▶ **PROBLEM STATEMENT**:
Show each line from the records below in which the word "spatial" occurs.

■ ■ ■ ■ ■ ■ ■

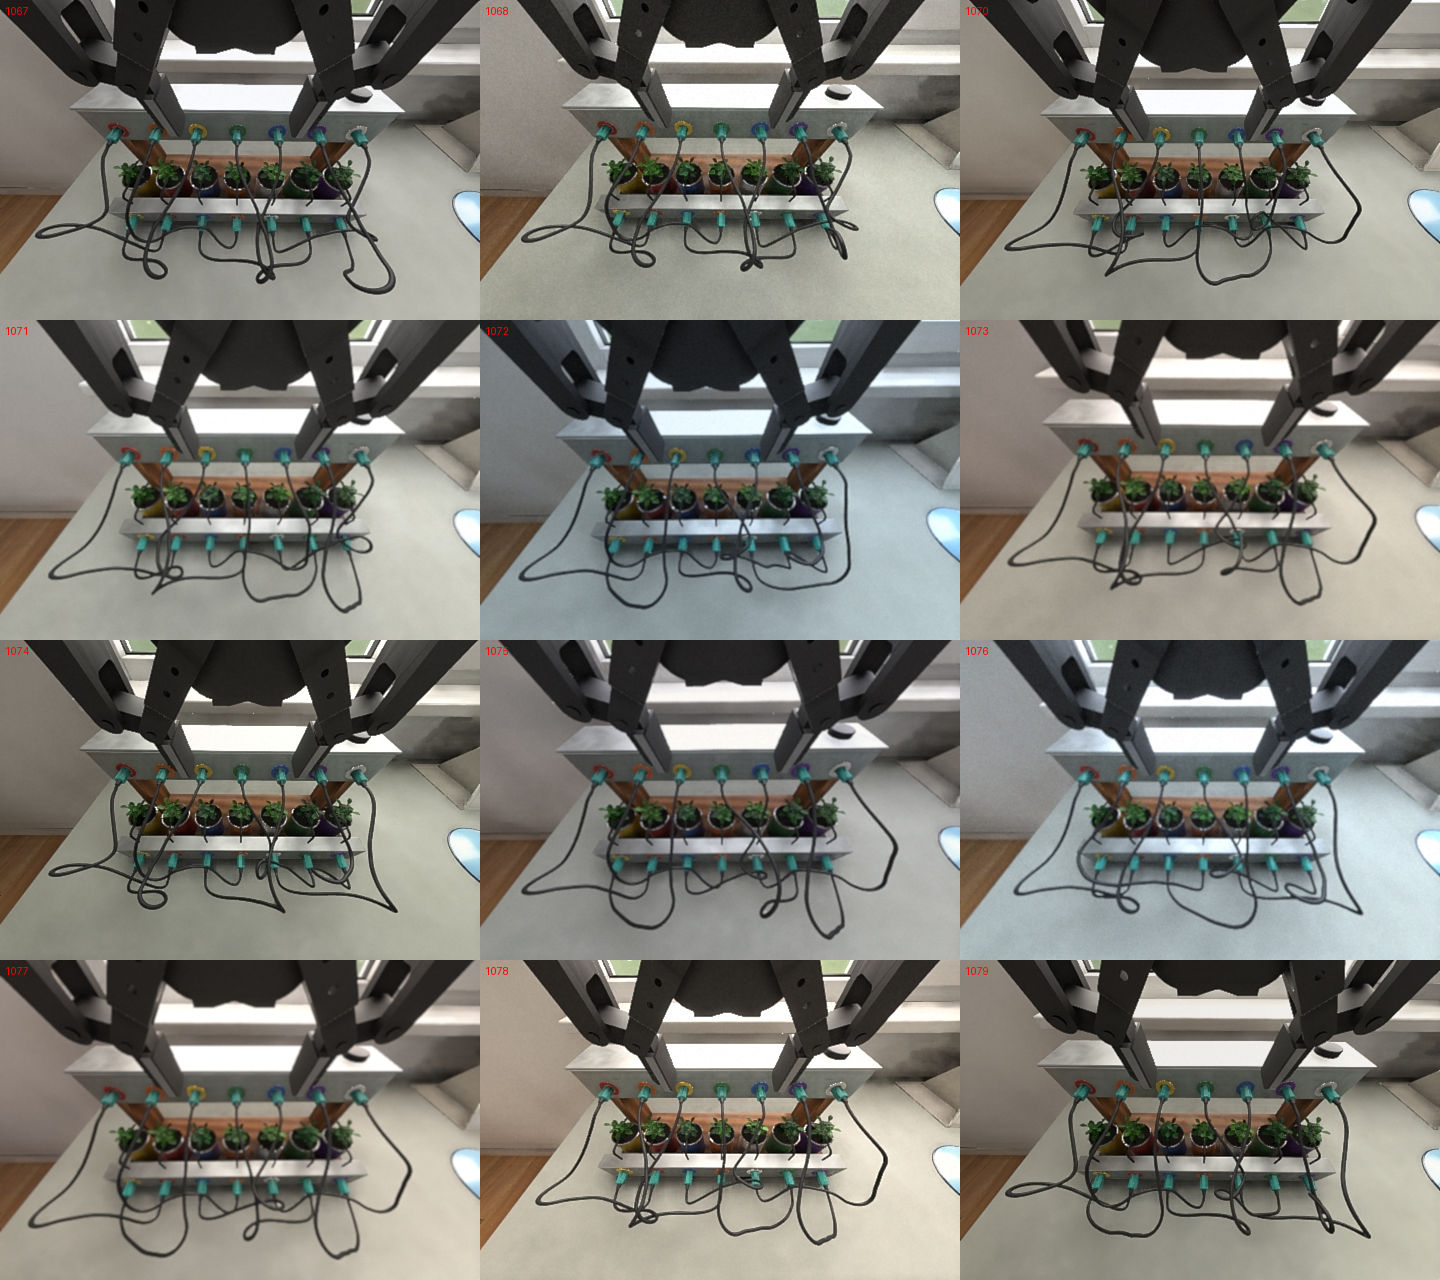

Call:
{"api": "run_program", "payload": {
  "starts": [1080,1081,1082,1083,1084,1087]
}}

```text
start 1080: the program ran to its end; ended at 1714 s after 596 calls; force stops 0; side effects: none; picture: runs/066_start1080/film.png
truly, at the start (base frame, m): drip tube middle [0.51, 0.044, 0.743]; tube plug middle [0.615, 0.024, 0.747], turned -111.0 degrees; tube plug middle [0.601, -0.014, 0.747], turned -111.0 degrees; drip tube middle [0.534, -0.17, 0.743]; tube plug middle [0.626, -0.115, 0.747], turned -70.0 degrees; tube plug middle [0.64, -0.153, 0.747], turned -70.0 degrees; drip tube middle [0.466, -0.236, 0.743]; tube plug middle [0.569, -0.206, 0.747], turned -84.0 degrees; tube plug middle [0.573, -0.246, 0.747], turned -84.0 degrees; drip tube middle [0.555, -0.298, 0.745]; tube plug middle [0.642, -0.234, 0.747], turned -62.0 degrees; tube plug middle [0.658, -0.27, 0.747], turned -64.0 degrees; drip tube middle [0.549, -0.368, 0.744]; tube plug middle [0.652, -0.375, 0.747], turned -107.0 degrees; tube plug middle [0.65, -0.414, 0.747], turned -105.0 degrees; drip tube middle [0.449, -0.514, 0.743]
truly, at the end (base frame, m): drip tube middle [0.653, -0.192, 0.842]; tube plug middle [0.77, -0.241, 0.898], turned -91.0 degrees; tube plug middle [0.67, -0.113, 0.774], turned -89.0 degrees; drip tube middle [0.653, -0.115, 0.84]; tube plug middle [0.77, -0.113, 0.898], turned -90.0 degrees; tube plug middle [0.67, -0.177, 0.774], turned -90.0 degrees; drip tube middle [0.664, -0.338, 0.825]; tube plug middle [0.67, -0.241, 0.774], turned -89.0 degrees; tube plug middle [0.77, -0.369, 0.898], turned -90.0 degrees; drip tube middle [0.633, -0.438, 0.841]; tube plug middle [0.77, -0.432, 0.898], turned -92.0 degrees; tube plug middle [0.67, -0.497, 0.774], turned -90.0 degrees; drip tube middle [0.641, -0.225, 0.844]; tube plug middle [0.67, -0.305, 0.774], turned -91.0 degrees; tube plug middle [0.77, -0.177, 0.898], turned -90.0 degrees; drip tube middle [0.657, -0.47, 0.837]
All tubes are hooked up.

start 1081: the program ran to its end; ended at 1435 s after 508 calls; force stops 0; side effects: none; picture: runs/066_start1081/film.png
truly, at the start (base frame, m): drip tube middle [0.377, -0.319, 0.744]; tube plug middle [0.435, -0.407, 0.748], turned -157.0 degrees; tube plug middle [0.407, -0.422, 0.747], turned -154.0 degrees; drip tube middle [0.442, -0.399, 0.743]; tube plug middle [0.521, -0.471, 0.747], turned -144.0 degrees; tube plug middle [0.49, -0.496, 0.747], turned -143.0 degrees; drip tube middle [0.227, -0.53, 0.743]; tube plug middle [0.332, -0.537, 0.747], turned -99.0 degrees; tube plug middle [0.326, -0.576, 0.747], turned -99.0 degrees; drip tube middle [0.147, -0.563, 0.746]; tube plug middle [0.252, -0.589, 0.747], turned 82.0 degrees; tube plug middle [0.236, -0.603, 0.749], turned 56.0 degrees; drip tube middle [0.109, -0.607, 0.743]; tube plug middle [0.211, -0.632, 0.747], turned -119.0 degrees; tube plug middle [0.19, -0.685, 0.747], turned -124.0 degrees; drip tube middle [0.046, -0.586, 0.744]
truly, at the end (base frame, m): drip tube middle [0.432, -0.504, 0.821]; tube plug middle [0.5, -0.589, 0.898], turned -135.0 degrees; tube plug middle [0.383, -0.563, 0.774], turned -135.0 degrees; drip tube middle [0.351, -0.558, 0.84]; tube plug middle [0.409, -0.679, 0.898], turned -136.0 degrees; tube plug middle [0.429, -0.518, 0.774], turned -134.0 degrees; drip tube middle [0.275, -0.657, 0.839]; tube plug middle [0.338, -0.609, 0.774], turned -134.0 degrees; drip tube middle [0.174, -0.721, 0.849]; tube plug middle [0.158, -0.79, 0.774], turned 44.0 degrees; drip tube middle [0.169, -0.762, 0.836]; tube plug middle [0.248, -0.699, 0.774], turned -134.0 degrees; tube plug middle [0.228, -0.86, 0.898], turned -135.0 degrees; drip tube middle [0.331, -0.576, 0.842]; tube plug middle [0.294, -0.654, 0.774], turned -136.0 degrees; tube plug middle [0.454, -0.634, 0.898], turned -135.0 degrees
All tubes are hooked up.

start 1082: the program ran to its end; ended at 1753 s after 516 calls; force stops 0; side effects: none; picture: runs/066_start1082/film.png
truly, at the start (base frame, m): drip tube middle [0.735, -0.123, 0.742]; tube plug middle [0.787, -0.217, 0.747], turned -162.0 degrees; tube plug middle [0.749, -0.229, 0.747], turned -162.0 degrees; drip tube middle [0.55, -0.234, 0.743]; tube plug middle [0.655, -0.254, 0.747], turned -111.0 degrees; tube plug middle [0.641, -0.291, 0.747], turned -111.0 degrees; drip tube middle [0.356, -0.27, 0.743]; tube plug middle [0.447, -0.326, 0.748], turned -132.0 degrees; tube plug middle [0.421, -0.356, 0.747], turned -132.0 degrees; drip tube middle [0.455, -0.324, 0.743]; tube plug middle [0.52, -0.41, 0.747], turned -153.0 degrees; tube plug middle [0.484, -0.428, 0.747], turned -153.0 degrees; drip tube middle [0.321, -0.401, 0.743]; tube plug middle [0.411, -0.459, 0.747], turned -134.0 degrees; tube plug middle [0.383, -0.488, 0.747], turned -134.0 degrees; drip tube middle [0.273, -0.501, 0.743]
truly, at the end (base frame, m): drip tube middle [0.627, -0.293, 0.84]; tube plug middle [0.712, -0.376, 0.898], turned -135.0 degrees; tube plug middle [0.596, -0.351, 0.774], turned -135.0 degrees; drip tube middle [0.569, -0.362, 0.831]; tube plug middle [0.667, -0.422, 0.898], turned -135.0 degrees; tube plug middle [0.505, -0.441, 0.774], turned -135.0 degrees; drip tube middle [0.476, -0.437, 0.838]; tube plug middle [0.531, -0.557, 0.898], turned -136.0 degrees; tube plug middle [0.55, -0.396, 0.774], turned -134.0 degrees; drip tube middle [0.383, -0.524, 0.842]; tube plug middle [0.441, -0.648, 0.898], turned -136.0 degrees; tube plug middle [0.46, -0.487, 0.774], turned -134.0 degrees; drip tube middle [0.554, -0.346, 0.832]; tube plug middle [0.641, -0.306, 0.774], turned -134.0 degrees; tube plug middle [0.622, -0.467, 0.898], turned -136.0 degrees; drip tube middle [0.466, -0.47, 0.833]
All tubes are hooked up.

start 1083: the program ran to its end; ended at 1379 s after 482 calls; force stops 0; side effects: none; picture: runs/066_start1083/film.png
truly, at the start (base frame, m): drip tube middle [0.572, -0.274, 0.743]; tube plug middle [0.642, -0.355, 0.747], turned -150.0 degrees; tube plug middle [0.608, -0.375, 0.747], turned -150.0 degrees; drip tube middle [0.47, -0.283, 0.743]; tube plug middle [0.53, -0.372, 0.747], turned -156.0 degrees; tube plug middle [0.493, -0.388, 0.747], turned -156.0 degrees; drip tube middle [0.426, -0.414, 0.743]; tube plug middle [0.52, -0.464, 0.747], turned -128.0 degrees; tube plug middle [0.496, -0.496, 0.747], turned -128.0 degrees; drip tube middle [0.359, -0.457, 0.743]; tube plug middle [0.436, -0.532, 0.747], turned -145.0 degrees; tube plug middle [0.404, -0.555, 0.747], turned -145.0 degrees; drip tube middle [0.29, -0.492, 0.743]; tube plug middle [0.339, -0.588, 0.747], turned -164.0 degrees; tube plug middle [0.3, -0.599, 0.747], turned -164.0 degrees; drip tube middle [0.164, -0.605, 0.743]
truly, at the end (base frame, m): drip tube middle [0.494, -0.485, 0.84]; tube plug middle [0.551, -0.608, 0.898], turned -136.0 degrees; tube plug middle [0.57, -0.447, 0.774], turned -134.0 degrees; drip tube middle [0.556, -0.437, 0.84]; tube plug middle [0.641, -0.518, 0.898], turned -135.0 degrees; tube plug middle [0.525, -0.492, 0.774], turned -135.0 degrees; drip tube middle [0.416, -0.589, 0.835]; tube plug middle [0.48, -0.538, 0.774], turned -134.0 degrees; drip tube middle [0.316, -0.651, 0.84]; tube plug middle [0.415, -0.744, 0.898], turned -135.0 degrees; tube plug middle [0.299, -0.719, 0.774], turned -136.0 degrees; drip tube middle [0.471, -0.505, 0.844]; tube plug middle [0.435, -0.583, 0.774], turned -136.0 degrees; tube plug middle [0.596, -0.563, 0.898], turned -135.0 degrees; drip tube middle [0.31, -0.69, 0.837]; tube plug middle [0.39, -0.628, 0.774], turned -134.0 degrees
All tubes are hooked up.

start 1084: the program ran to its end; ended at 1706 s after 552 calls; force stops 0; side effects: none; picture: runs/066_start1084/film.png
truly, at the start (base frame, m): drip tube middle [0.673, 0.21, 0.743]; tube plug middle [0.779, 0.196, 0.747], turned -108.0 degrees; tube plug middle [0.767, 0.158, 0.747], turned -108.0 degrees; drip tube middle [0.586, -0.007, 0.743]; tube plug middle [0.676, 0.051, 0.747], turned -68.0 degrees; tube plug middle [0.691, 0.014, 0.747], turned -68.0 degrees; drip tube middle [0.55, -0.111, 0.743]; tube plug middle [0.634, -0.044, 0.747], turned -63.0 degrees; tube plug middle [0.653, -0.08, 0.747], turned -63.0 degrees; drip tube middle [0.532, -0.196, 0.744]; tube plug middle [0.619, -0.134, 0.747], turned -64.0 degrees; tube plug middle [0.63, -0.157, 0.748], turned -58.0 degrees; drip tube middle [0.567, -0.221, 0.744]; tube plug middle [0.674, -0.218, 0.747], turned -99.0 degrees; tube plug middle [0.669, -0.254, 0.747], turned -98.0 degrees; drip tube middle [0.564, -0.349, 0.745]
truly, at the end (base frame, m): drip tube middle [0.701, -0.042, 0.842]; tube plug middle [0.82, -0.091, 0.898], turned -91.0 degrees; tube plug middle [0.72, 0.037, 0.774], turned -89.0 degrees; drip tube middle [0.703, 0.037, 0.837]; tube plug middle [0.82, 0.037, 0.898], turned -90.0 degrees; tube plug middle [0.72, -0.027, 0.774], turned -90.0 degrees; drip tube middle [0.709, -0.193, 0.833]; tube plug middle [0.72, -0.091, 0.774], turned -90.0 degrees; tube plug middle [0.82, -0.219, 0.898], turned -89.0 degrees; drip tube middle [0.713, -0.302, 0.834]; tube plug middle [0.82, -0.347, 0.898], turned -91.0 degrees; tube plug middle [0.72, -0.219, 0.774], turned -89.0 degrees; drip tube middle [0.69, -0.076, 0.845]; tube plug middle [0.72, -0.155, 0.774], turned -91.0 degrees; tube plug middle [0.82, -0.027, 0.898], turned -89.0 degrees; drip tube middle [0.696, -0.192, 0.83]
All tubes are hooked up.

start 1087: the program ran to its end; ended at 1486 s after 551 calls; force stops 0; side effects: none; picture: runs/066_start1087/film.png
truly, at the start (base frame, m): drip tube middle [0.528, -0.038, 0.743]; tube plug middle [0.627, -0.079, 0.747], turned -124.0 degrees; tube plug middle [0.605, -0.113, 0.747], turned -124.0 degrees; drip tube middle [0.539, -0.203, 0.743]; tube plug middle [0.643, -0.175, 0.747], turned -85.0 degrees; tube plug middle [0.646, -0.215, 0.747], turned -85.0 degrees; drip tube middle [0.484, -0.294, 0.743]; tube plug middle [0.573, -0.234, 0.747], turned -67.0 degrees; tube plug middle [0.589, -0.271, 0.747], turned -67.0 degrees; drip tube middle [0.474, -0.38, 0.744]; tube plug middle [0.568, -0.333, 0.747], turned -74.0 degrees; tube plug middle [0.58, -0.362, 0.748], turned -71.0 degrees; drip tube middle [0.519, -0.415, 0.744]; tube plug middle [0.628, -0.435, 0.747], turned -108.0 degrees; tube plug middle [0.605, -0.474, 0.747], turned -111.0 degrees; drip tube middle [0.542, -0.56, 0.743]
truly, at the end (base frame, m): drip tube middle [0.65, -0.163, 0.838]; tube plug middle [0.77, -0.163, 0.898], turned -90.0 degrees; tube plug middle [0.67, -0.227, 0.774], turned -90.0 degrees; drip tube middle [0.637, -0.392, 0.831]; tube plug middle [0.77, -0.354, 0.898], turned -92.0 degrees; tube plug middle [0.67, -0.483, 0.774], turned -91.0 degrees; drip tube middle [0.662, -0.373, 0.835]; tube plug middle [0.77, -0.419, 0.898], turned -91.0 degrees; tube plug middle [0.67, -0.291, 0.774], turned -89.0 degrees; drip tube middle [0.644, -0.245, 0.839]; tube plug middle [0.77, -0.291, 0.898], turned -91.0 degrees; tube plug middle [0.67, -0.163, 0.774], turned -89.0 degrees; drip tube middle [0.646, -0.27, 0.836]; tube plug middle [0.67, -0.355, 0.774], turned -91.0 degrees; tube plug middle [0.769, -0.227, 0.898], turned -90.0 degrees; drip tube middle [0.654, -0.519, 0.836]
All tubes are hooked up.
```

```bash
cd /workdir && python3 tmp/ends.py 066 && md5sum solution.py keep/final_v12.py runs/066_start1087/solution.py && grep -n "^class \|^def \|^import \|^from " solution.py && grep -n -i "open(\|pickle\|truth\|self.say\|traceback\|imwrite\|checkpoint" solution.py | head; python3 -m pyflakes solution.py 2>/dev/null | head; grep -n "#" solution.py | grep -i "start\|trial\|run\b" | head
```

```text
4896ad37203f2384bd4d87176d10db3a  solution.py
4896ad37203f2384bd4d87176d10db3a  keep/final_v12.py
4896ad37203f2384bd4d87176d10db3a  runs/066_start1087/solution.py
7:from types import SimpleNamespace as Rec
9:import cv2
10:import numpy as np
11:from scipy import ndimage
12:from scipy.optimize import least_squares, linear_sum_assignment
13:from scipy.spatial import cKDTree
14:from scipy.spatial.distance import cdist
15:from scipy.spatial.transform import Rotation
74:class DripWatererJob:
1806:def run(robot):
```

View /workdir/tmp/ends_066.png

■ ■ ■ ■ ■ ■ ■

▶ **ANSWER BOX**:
13:from scipy.spatial import cKDTree
14:from scipy.spatial.distance import cdist
15:from scipy.spatial.transform import Rotation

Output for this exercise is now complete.